1Temple University Hospital, Philadelphia, PA, USA, 2St. Christopher's Hospital for Children, Philadelphia, PA, USA, 3UCLA Health System, Philadelphia, PA, USA.

BACKGROUND: Immature dura in children has a greater osteogenic potential than mature dura in adults, making problematic large cranial (skull) defects less likely. However, when such large cranial defects do occur in children, fewer reconstructive options are available in comparison to adults (titanium mesh, patient-specific implants, cryopreserved bone). For these challenges, we studied a novel technique of a patient-specific, bilaminar resorbable mesh utilizing BMP-2 as a strategy to provide initial structural support for the skull, followed by bone healing, without permanent foreign body problems.
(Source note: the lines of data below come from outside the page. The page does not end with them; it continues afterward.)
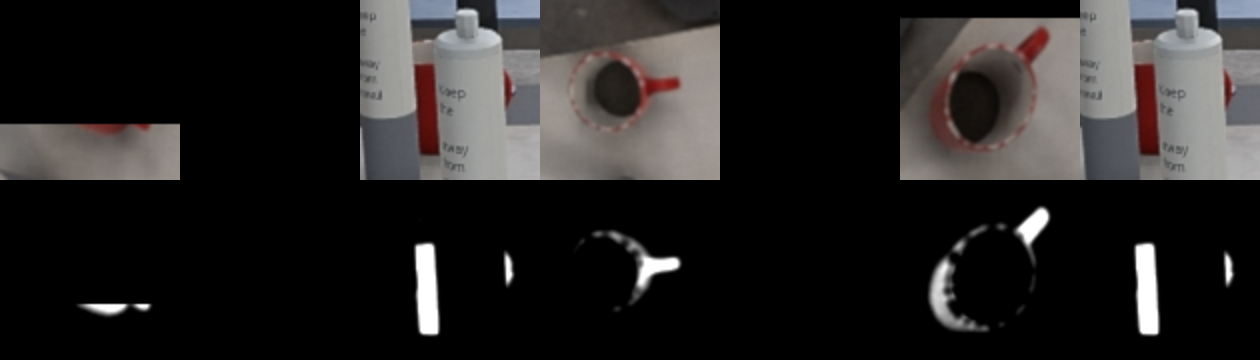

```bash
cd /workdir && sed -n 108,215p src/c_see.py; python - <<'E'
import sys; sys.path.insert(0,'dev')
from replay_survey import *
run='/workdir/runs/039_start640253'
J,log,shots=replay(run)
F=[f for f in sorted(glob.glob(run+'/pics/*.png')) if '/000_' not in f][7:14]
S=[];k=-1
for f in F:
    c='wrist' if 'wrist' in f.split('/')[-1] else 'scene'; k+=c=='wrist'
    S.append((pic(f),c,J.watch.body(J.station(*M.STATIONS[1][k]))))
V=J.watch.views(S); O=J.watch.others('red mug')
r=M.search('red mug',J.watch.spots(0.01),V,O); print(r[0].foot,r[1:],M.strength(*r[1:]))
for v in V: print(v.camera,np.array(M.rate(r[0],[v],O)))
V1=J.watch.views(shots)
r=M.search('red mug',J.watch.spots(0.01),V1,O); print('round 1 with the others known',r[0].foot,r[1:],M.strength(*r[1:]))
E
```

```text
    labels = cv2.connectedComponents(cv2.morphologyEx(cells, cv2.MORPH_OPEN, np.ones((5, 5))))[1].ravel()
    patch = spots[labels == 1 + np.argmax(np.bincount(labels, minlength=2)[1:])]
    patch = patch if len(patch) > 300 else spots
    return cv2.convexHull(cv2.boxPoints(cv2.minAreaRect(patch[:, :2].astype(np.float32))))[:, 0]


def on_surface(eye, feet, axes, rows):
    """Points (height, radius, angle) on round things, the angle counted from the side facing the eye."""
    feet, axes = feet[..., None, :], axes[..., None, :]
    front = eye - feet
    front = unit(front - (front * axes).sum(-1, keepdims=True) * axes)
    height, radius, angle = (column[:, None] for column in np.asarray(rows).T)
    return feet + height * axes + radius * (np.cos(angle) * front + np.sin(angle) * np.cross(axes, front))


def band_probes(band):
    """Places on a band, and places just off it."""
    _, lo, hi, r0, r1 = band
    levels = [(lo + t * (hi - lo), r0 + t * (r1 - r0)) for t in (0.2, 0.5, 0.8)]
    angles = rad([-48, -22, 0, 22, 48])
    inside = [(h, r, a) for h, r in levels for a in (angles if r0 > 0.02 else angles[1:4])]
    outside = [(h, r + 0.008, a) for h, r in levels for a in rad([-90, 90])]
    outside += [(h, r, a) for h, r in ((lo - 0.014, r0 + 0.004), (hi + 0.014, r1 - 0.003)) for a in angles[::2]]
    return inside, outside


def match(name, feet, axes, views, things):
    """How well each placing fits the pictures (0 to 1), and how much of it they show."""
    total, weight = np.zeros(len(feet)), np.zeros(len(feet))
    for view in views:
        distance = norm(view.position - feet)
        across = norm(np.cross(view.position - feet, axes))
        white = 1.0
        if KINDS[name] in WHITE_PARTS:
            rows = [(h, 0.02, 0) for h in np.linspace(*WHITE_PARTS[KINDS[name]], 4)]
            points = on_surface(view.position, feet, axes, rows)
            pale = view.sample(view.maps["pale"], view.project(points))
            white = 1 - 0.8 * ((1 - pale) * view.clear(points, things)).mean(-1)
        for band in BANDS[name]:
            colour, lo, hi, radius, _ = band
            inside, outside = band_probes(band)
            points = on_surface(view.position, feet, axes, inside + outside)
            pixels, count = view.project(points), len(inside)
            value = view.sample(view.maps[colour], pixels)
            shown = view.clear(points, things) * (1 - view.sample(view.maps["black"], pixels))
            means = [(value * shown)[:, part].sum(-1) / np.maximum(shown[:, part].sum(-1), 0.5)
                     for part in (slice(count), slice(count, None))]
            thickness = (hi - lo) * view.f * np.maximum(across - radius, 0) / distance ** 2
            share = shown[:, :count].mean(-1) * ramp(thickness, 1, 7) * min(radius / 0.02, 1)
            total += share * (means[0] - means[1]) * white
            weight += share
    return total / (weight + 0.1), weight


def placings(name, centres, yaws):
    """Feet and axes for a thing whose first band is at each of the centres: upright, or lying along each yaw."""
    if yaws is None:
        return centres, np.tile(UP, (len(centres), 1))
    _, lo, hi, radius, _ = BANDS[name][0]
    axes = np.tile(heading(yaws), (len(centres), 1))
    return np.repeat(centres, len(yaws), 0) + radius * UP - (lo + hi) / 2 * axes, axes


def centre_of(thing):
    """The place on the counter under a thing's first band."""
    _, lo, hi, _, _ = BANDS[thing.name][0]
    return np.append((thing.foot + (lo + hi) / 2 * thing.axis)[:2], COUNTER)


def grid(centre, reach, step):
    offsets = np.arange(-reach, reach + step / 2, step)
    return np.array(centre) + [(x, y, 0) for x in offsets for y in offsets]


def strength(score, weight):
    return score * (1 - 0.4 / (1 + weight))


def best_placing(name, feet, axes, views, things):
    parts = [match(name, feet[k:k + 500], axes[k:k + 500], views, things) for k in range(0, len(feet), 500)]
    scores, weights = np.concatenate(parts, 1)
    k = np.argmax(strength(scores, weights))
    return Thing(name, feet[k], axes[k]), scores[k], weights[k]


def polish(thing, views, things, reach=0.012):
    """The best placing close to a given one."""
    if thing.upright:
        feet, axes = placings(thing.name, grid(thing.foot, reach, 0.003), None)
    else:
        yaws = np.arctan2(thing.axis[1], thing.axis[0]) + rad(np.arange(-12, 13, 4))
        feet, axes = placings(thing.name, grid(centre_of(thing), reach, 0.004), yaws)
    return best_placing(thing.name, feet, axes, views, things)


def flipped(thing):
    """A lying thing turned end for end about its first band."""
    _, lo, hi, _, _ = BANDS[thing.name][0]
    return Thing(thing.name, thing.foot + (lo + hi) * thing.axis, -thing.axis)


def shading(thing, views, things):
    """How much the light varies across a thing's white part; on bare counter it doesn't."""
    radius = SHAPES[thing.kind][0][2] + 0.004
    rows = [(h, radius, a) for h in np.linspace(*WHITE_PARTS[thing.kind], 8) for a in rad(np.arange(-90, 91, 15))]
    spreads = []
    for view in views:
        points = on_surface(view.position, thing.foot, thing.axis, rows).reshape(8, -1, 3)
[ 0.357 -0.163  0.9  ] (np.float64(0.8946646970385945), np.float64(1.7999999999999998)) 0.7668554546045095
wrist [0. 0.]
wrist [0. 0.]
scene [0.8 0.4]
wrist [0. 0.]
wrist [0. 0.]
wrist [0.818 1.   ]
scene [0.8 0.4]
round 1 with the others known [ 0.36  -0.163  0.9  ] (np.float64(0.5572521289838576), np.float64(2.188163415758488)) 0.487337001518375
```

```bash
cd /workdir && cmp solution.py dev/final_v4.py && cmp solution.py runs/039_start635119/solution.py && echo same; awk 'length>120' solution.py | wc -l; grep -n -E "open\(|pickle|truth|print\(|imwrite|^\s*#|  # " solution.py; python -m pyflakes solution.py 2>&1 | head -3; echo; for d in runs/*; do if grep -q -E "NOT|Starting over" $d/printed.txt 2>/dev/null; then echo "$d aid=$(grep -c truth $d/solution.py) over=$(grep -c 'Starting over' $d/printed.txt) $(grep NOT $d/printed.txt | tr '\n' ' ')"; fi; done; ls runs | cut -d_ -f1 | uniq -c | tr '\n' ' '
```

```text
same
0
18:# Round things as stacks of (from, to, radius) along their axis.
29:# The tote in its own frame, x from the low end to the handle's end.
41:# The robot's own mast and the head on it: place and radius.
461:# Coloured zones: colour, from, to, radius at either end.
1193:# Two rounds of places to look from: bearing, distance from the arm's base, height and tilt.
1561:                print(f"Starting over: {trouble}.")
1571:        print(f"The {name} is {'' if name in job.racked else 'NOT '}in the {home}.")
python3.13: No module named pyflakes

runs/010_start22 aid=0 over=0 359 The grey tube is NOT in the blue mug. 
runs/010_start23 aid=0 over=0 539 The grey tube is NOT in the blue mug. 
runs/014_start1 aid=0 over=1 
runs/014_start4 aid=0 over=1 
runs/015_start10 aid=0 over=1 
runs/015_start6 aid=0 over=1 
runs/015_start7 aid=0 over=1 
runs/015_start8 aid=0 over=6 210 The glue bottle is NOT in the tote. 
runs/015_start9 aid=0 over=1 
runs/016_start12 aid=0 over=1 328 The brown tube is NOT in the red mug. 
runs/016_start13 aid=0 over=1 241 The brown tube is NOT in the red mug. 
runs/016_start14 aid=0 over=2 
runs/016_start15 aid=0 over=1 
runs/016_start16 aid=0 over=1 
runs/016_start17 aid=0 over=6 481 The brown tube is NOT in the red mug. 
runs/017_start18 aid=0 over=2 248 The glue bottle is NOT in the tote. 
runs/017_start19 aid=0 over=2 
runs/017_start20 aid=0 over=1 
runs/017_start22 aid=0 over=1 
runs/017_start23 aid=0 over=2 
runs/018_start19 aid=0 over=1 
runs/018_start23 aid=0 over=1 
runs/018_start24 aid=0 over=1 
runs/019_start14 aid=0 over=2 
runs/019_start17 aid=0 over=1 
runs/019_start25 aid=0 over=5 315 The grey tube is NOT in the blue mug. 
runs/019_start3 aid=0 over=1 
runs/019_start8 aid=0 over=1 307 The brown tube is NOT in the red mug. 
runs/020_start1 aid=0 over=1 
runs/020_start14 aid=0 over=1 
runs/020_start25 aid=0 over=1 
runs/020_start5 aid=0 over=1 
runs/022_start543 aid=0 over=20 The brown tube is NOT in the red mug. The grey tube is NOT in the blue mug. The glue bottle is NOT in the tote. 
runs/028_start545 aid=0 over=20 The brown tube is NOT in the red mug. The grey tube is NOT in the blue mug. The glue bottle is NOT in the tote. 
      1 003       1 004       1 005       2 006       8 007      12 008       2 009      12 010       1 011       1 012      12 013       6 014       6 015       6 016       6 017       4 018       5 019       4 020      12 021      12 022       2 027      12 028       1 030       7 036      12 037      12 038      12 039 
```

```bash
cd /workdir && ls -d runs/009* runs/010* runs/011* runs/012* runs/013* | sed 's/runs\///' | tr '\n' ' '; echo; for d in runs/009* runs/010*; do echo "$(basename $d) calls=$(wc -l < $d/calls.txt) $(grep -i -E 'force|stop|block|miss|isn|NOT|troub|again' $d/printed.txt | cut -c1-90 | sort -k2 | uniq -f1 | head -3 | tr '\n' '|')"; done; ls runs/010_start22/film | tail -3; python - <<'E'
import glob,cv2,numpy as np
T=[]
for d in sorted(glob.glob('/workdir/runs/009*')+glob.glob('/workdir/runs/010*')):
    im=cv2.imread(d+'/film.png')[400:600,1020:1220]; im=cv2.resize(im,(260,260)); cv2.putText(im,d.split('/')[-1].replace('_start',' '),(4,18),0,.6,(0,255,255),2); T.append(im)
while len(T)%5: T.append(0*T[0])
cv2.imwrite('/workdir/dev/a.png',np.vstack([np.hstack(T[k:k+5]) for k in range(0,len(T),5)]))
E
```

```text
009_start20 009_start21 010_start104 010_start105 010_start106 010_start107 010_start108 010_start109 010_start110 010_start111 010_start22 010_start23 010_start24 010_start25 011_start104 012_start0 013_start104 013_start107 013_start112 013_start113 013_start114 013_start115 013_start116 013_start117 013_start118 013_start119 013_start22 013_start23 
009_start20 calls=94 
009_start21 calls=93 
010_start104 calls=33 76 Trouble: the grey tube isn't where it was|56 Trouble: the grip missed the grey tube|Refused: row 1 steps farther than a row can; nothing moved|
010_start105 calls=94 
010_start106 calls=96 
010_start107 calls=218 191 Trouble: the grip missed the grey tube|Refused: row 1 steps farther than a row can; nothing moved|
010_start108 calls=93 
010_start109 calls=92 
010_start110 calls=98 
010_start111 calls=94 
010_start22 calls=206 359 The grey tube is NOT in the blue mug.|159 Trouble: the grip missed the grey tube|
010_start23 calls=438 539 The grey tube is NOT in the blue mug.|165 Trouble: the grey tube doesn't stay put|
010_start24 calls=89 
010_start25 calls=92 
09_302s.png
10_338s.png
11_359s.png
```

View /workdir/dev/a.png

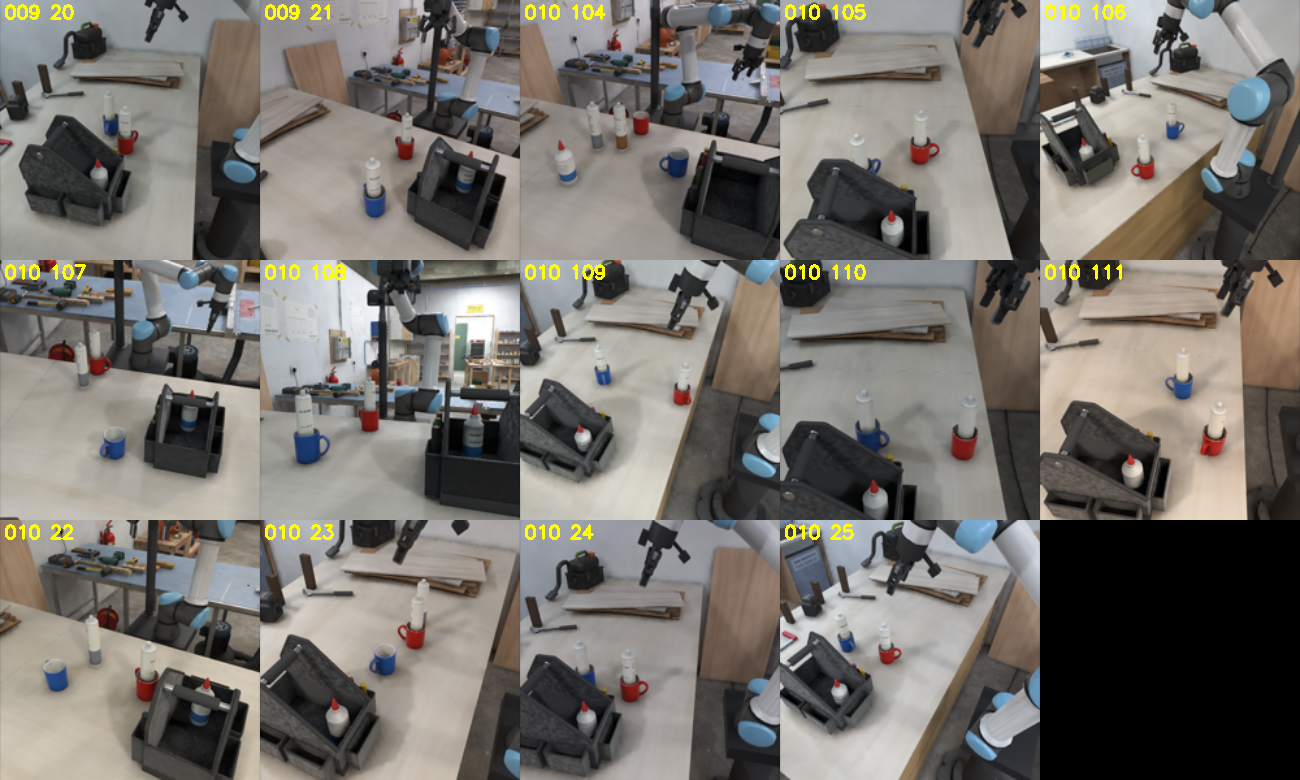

METHODS: Outcomes of consecutive children (less than 12 years of age) with long-standing critical-sized cranial vault defects were studied (n=21). Our technique of patient-specific, bilaminar resorbable mesh with BMP-2 was compared to previously-used techniques: bone substitutes (calcium phosphates), titanium mesh, or autologous bone grafts (split bone or bone mill granules). We evaluated operative times, blood loss, complications, reoperations, and bone healing (3D CT scans) after 6 and 12 months.
RESULTS: Defects in the groups were similar overall, (avg. 82cm2, range 55-135cm2), with the exception of the autologous bone graft group (avg. 64cm2). Autologous bone grafting had the longest operative time (1.5 times longer than the BMP-2 group) and the greatest blood loss (1.6 times greater than the BMP-2 construct group). Perioperative complications and reoperation rates were highest in the bone substitute and titanium mesh groups (46% and 38%) in comparison to the autologous and BMP-2 construct groups (12% and 5%). The bone substitution group had difficulties with wound breakdown and implant exposure. Bone healing was superior in the BMP-construct group (80% at 6 months and 95% at 12 months). Autologous bone had good healing (74%) in the smaller defects only (< 50cm2). There was minimal to no healing in the bone substitution group and the titanium mesh groups.
CONCLUSIONS: For the challenging problem of large cranial defects in children, patient-specific bilaminar resorbable mesh with BMP-2 provides a novel option for reconstruction with minimal complications compared to existing alternative methods.